Question

A toroidal coil has a mean radius of 16 cm and a cross-sectional area of 0.25 cm2; it is wound uniformly with 1000 turns. A second toroidal coil of 750 turns is wound uniformly over the first coil. Ignoring the variation of the magnetic field within a toroid, determine the mutual inductance of the two coils.

Answer 1

Step-by-step explanation:

Mutual inductance is equal to magnetic flux induced in the secondary coli due to unit current in the primary coil .

magnetic field in a torroid B = μ₀ n I , n is number of turns per unit length and I is current .

B = 4π x 10⁻⁷ x (1000 / 2π x .16 )x 1 ( current = 1 A)

flux in the secondary coil

= B x area of face of coil x no of turns of secondary

= 4π x 10⁻⁷ x (1000 /2π x .16 ) .25 x 10⁻⁴ x 750

= 2 x 1000 x .25 x( 750 /.16) x 10⁻¹¹

2343.75 x 10⁻⁸

= 23.43 x 0⁻⁶ H.

.

Answer 2

2.5 x 10^-5 henry

Step-by-step explanation:

The mutual inductance between the toroids is same.
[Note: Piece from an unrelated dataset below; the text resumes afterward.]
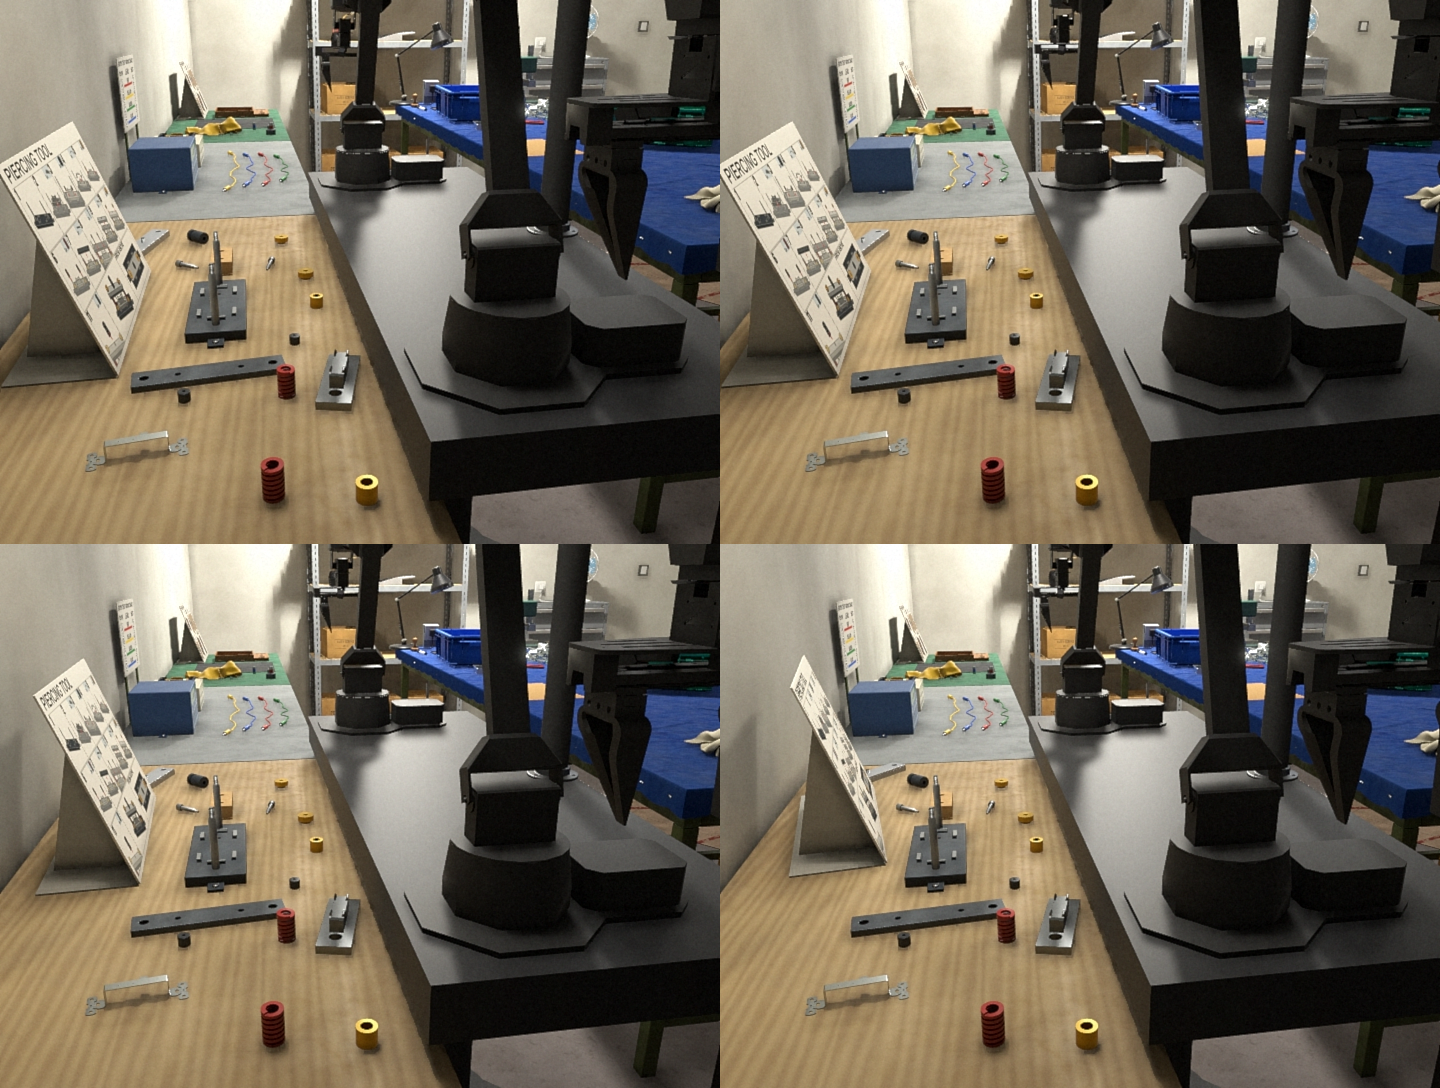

mean radius of the toroid, r = 16 cm = 0.16 m

Area of crossection, A = 0.25 cm²

Number of turns in the first toroid, N1 = 1000

Number of turns in the second toroid, N2 = 750

The formula for the mutual inductance is given by

`M =(\mu_(0)N_(1)N_(2)A)/(l)`

Where, l is the length

l = 2 x 3.14 x r = 2 x 3.14 x 0.16 = 1.0048 m

`M =(4\pi* 10^(-7)* 1000* 750* 0.25* 10^(-4))/(1.0048)`

M = 2.5 x 10^-5 henry

Thus, the mutual inductance between the two toroid is 2.5 x 10^-5 henry.